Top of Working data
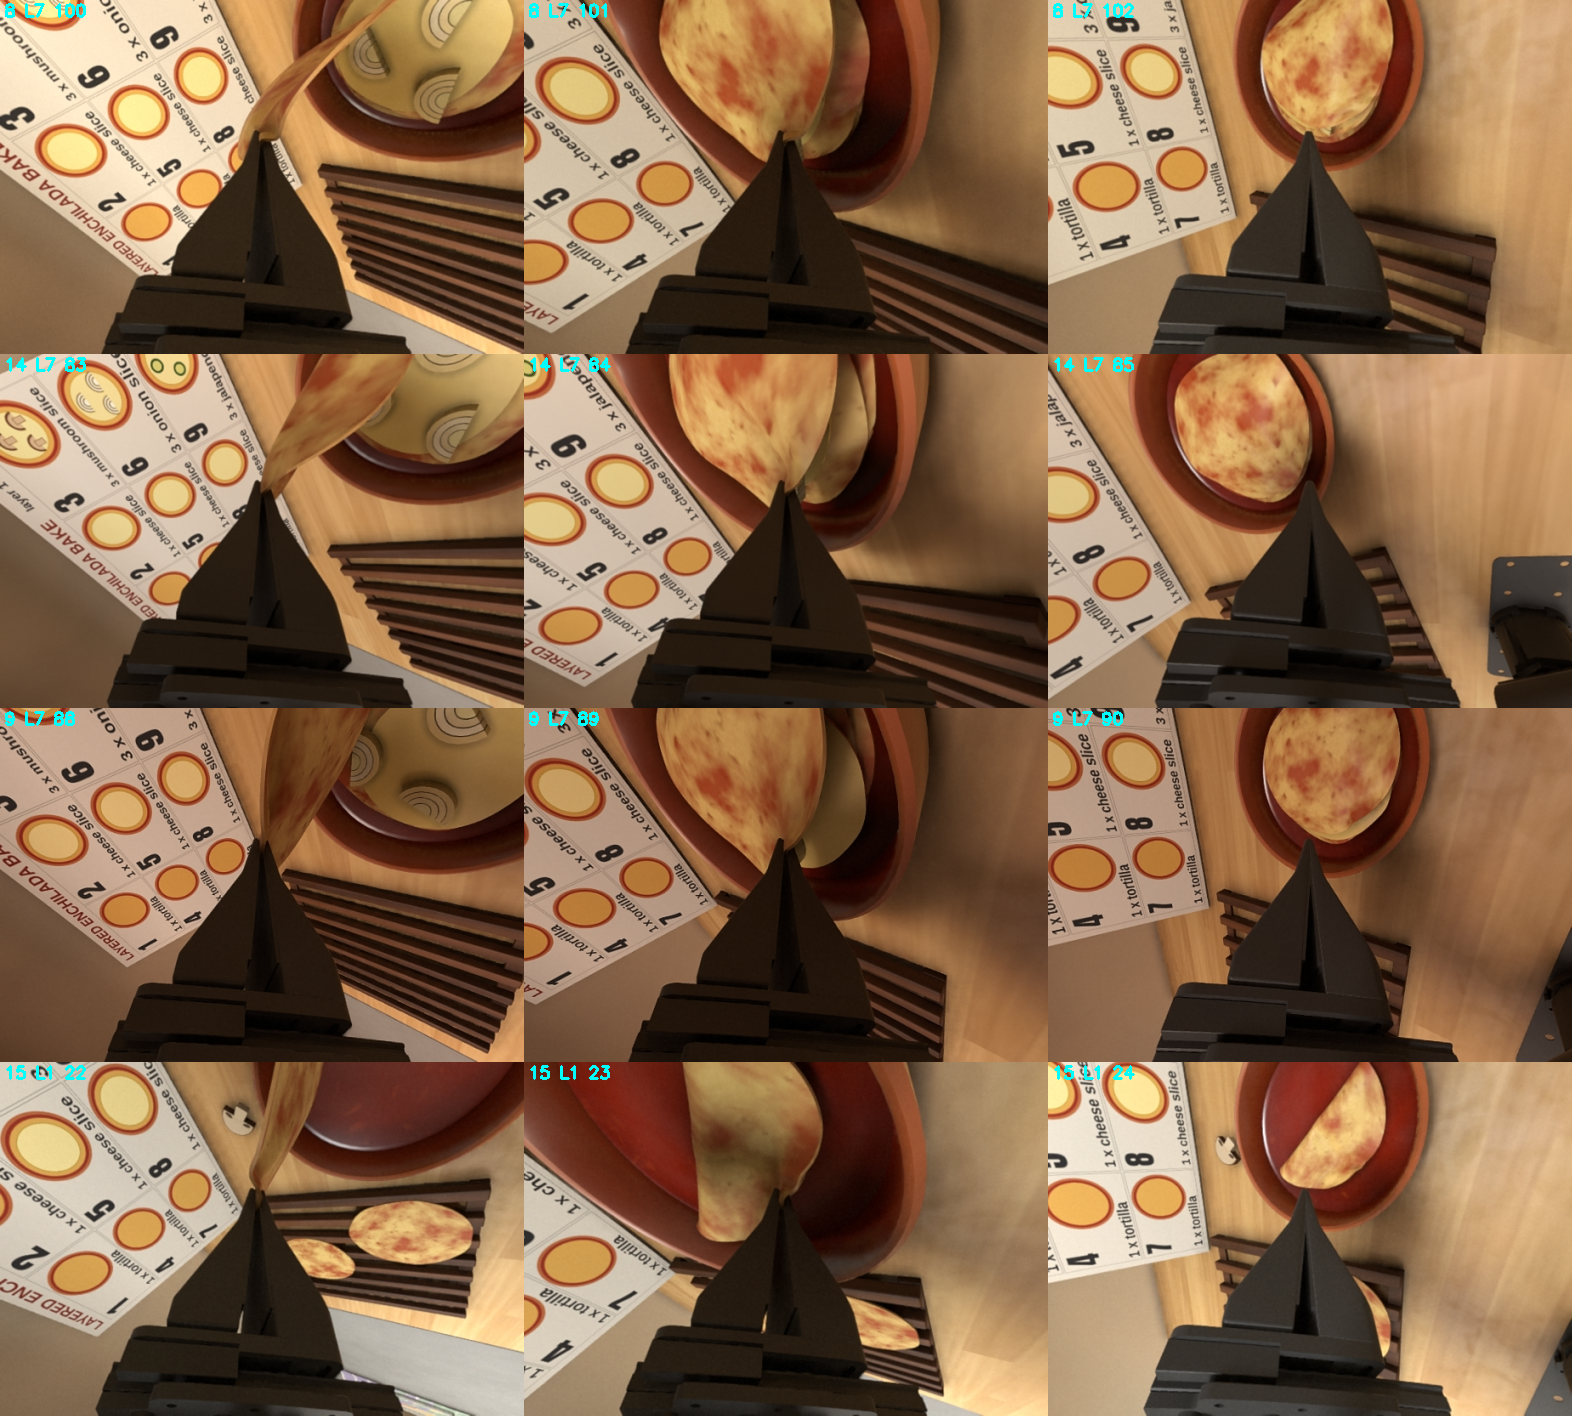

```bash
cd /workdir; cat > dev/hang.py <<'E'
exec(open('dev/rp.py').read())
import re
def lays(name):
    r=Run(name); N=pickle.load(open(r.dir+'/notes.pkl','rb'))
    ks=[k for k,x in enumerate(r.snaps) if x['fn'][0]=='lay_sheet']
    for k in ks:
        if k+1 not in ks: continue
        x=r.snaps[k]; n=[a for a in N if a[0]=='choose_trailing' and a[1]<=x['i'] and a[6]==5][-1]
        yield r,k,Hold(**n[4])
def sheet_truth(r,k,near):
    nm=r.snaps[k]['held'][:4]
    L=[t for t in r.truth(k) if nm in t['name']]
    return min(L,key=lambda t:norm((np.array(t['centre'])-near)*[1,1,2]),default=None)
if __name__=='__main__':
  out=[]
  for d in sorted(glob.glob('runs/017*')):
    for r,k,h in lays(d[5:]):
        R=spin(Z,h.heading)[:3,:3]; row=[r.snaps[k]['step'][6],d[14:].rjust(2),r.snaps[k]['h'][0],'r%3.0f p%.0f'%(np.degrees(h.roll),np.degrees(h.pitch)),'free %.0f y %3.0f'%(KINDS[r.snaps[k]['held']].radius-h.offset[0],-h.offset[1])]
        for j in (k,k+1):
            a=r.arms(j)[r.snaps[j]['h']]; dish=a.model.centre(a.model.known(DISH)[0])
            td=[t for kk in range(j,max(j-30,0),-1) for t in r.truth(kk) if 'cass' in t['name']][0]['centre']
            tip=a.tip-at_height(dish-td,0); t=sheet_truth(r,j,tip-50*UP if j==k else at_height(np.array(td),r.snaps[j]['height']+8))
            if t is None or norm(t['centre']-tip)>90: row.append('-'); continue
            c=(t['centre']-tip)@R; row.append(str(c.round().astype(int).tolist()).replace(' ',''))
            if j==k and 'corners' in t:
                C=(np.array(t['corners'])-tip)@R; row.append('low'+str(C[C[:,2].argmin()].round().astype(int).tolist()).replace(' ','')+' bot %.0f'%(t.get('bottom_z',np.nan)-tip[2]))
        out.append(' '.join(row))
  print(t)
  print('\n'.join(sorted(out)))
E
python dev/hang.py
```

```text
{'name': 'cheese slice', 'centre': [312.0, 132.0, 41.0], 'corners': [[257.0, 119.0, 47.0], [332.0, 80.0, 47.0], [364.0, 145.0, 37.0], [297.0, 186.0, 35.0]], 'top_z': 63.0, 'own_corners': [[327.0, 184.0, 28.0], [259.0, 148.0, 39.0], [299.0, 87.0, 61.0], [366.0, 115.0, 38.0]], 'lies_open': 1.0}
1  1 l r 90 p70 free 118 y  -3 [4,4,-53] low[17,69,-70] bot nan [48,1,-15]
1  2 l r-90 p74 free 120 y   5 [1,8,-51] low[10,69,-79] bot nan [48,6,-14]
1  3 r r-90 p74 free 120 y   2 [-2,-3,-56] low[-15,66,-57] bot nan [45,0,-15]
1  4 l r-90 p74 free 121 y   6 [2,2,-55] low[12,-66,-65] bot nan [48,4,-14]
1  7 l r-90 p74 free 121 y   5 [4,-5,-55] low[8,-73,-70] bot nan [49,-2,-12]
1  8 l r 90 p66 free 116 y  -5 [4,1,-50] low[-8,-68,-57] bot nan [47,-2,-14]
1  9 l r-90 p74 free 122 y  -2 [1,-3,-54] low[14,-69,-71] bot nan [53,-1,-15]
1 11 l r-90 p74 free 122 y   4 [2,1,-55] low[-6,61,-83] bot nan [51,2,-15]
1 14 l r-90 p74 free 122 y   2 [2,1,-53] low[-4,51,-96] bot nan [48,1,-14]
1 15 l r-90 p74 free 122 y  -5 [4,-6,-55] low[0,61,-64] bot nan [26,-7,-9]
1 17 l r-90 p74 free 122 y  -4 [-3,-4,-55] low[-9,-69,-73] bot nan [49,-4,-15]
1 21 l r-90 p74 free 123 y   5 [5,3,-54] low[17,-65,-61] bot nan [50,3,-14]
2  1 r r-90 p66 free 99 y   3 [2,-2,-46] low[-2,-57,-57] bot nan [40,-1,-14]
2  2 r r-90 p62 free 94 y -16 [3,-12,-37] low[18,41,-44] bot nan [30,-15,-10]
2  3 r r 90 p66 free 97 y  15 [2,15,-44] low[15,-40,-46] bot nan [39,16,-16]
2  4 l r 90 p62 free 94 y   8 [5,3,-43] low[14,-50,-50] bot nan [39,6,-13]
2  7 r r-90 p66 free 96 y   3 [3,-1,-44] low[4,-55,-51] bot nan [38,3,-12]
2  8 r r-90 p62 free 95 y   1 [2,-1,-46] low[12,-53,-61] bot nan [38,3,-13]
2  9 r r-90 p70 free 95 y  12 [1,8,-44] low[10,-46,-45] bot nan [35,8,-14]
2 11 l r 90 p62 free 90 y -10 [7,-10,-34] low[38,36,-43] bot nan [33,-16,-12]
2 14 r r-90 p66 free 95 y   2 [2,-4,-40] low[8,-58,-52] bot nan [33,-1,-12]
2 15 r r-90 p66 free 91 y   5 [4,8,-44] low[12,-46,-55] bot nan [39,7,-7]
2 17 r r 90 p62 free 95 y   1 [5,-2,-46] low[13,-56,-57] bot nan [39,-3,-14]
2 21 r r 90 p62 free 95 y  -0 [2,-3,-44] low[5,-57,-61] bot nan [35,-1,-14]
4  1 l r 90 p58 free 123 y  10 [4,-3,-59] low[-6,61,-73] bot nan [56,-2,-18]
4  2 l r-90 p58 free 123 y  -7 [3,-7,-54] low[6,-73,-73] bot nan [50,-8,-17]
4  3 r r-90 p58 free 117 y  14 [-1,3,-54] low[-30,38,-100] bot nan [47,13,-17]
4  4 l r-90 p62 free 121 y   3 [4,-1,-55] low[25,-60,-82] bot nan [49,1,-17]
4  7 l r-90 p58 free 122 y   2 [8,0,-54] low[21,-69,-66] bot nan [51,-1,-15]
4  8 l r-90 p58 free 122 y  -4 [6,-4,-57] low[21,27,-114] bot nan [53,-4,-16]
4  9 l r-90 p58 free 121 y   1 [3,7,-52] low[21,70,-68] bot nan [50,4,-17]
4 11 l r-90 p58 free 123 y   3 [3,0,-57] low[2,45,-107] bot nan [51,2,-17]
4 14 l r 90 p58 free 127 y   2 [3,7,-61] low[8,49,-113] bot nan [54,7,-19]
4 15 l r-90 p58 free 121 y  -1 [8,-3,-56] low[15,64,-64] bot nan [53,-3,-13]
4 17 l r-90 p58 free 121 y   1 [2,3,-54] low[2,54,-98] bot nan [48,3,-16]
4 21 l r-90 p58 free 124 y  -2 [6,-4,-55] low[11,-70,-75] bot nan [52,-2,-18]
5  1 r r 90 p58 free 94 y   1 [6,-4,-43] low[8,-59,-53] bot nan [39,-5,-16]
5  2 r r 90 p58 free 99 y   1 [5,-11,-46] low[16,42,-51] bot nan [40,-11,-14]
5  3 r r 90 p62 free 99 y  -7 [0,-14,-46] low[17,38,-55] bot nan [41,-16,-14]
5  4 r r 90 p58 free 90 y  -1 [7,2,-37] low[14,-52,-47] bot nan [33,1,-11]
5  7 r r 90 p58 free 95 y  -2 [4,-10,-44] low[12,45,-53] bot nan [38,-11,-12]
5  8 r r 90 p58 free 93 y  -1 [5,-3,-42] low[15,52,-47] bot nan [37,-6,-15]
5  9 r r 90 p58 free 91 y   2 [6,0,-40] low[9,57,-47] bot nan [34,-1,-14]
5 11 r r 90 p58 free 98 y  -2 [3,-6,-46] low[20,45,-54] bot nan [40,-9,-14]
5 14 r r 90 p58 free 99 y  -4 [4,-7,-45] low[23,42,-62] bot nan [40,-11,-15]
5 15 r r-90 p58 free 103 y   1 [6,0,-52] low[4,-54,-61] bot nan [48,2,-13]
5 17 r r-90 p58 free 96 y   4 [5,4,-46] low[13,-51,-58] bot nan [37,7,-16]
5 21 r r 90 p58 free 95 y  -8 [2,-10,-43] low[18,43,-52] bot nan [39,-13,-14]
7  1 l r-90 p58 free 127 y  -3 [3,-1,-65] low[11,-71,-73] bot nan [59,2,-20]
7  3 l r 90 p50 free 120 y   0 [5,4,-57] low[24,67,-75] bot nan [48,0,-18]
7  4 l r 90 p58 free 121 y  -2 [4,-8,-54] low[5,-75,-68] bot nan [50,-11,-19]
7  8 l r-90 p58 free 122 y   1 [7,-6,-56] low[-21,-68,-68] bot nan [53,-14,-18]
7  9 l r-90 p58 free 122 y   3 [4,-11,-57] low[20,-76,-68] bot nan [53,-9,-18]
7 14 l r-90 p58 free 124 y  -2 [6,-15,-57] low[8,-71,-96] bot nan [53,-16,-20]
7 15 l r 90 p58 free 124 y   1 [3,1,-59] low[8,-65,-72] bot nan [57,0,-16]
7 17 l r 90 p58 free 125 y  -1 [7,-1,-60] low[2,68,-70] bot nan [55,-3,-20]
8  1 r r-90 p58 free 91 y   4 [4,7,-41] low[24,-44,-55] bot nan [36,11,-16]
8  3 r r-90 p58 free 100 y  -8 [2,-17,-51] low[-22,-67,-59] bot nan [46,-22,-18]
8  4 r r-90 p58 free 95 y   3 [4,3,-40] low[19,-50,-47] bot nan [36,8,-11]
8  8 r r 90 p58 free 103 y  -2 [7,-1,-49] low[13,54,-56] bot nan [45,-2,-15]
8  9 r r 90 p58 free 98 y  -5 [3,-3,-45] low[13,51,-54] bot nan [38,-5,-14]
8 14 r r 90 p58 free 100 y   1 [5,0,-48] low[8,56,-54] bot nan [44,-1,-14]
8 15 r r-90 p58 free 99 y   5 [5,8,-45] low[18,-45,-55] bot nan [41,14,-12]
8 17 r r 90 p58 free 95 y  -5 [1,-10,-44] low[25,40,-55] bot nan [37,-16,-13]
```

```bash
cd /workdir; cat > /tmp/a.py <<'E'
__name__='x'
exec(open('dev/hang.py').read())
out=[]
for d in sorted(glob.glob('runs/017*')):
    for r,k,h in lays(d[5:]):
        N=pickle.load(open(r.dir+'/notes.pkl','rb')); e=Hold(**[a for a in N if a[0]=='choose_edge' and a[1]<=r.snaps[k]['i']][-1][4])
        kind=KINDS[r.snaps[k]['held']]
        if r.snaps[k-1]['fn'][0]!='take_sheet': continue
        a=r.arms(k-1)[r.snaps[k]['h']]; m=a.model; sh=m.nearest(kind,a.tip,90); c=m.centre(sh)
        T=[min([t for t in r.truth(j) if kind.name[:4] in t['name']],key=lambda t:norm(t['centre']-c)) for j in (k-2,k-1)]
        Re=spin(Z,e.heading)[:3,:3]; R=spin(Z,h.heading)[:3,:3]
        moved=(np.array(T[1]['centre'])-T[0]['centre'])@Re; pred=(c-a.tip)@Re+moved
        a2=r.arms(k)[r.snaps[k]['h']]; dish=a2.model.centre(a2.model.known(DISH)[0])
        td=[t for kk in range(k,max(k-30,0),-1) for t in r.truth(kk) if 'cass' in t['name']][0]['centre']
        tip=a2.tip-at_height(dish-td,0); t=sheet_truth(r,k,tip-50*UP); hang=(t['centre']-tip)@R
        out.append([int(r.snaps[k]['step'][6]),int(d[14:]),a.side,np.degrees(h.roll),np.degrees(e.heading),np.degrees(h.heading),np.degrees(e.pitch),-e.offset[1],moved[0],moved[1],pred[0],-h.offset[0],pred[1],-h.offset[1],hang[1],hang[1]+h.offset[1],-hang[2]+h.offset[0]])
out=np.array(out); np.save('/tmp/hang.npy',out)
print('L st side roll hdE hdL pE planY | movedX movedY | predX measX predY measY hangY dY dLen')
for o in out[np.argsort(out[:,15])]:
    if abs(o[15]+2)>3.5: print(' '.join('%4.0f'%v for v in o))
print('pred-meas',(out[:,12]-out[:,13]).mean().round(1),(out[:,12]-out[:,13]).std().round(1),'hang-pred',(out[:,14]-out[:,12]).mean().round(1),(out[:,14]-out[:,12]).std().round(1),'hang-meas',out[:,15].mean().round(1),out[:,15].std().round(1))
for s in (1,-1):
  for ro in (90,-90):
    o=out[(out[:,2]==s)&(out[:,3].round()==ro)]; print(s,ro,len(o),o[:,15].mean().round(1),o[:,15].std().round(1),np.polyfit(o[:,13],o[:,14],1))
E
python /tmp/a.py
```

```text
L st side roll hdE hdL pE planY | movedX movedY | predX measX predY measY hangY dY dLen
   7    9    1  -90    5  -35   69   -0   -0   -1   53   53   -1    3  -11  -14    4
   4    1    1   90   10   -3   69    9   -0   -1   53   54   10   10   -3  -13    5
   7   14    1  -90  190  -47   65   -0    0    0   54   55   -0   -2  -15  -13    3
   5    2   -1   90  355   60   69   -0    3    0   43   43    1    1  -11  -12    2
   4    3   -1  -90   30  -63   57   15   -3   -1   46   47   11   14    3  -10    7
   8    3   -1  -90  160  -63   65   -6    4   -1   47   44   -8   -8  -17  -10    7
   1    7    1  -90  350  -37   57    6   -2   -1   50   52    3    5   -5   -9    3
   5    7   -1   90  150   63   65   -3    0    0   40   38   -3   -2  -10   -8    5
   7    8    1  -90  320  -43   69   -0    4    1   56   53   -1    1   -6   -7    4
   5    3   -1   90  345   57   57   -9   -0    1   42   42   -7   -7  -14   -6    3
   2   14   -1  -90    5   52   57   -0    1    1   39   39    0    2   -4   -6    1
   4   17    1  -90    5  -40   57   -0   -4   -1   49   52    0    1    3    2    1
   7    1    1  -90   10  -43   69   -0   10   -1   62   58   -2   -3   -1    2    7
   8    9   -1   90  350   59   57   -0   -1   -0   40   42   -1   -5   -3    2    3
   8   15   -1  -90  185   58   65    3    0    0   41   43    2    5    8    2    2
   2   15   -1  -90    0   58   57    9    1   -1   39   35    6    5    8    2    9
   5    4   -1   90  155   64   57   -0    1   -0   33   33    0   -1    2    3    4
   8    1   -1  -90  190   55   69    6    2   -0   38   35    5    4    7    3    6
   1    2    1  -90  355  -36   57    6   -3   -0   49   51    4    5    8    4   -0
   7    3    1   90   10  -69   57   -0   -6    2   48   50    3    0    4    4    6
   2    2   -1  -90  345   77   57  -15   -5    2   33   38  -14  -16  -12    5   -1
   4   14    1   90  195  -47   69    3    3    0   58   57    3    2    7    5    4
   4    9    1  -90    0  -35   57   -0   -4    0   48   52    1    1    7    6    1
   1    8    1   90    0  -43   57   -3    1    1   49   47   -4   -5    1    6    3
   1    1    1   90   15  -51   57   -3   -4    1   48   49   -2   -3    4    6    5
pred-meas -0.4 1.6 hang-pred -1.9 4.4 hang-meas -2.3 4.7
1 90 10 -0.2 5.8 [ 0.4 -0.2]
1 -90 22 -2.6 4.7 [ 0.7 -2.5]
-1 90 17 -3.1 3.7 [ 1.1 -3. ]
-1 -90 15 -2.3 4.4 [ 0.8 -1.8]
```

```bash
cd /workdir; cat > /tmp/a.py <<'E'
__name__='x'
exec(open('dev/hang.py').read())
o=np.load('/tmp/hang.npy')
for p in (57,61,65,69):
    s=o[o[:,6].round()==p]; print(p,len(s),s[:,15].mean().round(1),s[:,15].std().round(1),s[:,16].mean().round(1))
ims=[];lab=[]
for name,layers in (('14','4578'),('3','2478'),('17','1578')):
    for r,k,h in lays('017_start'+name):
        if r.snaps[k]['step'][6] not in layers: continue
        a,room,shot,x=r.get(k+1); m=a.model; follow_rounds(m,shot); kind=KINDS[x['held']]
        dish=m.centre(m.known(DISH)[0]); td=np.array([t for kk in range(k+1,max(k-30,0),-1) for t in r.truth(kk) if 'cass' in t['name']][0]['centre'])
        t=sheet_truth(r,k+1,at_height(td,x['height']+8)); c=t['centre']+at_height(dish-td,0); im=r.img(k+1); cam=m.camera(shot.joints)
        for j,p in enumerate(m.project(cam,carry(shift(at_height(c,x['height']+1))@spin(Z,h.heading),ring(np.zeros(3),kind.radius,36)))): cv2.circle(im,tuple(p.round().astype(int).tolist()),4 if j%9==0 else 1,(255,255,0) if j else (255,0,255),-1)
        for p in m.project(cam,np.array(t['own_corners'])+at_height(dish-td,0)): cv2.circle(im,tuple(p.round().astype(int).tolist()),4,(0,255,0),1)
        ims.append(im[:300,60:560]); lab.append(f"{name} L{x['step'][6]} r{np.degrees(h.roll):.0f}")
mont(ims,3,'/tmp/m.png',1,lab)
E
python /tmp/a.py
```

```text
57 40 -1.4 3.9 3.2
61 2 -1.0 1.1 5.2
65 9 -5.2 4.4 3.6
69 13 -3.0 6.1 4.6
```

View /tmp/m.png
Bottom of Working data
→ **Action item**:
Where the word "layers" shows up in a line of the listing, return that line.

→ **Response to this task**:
for name,layers in (('14','4578'),('3','2478'),('17','1578')):
        if r.snaps[k]['step'][6] not in layers: continue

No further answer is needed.